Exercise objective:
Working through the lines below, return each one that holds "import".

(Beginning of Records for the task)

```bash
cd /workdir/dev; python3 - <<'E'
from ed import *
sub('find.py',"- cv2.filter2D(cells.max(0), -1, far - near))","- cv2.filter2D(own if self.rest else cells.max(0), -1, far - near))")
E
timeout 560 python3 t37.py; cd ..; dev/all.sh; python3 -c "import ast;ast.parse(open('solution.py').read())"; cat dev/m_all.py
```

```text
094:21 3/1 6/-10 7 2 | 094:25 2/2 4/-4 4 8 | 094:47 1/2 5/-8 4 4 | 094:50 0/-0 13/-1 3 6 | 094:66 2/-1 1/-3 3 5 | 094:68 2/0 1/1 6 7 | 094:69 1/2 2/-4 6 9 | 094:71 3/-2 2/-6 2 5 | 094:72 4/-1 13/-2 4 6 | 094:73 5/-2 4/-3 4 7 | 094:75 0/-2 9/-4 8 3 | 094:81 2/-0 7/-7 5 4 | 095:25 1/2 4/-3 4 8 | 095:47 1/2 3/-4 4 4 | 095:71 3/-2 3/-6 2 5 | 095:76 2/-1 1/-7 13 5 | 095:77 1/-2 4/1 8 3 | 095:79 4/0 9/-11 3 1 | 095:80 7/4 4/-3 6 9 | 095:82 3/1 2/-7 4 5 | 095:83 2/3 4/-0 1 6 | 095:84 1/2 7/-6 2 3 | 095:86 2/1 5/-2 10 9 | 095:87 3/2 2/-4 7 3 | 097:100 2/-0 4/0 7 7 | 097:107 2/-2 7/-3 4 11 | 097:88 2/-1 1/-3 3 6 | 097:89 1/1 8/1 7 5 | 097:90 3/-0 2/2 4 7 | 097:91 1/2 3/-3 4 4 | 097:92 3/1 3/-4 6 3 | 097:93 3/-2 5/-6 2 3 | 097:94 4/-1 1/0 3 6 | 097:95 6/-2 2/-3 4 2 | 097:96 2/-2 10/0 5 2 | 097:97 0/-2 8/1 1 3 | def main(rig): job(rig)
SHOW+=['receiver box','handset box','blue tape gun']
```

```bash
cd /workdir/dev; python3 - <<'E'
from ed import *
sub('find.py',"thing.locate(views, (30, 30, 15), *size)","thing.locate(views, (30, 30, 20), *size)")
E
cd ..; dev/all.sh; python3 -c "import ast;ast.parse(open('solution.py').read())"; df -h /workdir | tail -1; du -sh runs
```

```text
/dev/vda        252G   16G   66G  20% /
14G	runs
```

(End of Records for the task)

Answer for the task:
from ed import *
timeout 560 python3 t37.py; cd ..; dev/all.sh; python3 -c "import ast;ast.parse(open('solution.py').read())"; cat dev/m_all.py
from ed import *
cd ..; dev/all.sh; python3 -c "import ast;ast.parse(open('solution.py').read())"; df -h /workdir | tail -1; du -sh runs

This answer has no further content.